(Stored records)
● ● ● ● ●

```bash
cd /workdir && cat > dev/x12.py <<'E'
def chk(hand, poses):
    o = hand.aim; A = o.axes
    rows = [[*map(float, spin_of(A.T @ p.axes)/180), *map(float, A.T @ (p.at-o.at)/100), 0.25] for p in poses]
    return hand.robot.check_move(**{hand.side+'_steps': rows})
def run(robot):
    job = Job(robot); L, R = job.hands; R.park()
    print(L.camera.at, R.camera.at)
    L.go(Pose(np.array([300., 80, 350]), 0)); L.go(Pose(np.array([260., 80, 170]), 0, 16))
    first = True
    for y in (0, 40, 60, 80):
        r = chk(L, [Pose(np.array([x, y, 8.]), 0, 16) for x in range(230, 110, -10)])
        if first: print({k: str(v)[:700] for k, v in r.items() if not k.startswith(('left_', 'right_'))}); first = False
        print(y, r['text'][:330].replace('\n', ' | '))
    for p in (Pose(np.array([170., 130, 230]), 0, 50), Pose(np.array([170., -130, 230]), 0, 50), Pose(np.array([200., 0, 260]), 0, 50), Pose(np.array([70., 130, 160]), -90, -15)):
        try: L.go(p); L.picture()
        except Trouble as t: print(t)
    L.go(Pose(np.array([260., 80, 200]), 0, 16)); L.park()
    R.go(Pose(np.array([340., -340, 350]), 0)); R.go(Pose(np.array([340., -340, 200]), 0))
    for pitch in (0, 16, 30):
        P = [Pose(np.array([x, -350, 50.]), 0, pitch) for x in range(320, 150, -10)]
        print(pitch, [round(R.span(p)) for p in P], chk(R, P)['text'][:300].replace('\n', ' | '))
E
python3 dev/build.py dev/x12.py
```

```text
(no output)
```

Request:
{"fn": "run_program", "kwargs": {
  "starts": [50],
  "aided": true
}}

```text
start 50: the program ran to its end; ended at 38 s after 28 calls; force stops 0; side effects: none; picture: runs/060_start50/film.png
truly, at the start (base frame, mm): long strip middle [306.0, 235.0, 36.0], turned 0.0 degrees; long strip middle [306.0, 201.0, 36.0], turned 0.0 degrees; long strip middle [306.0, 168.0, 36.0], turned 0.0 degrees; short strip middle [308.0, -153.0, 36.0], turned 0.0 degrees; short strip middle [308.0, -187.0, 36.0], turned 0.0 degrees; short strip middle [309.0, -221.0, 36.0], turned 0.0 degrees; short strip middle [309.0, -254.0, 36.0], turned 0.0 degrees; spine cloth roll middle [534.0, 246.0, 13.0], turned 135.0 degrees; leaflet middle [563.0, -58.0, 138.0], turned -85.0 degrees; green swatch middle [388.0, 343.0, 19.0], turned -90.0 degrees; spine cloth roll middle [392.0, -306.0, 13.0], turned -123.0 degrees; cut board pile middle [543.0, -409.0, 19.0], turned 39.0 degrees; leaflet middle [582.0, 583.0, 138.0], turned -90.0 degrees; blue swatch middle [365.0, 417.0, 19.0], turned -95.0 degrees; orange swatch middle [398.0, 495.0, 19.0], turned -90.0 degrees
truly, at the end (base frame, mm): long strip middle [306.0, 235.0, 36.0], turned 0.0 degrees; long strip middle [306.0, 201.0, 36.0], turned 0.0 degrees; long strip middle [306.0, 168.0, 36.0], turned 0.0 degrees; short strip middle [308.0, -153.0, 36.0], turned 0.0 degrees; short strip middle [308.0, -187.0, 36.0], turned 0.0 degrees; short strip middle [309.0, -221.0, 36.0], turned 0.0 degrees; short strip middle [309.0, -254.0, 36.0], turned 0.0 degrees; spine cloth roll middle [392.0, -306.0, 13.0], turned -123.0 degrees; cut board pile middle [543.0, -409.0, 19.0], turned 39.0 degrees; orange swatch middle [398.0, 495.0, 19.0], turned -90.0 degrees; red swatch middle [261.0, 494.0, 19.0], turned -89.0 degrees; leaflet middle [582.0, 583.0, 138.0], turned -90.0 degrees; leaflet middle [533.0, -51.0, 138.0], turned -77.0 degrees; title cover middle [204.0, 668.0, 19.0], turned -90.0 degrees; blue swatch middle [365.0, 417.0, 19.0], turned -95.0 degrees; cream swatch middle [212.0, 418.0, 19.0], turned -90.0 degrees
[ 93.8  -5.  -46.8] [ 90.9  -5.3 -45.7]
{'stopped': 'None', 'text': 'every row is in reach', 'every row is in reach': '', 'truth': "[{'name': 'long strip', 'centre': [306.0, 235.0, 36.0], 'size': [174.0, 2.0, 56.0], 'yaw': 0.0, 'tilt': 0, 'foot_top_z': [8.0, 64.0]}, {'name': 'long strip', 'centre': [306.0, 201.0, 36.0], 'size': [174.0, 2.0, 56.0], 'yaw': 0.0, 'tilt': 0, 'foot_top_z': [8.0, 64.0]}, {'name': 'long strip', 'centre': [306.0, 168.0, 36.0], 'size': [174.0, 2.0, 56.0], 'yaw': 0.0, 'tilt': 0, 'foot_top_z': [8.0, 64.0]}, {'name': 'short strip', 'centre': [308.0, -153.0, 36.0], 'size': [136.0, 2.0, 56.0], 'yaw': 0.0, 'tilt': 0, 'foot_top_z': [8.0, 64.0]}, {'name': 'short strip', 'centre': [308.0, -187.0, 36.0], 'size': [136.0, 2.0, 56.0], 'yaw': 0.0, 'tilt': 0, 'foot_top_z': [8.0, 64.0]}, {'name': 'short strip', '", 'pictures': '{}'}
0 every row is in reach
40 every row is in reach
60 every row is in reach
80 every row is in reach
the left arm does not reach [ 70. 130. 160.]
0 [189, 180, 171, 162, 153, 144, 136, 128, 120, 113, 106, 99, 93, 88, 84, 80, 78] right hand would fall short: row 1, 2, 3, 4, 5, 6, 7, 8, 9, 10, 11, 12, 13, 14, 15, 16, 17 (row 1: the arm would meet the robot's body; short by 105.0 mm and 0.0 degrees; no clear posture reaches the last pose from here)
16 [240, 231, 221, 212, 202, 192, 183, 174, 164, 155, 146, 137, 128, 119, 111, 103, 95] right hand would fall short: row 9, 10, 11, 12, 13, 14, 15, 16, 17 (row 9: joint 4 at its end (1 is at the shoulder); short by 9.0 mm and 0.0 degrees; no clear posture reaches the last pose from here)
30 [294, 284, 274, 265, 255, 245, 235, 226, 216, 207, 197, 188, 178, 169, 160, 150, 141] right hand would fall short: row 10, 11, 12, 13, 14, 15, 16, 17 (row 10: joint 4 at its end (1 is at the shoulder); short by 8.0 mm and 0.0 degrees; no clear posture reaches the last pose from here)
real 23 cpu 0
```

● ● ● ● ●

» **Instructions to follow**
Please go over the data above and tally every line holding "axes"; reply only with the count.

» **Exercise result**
2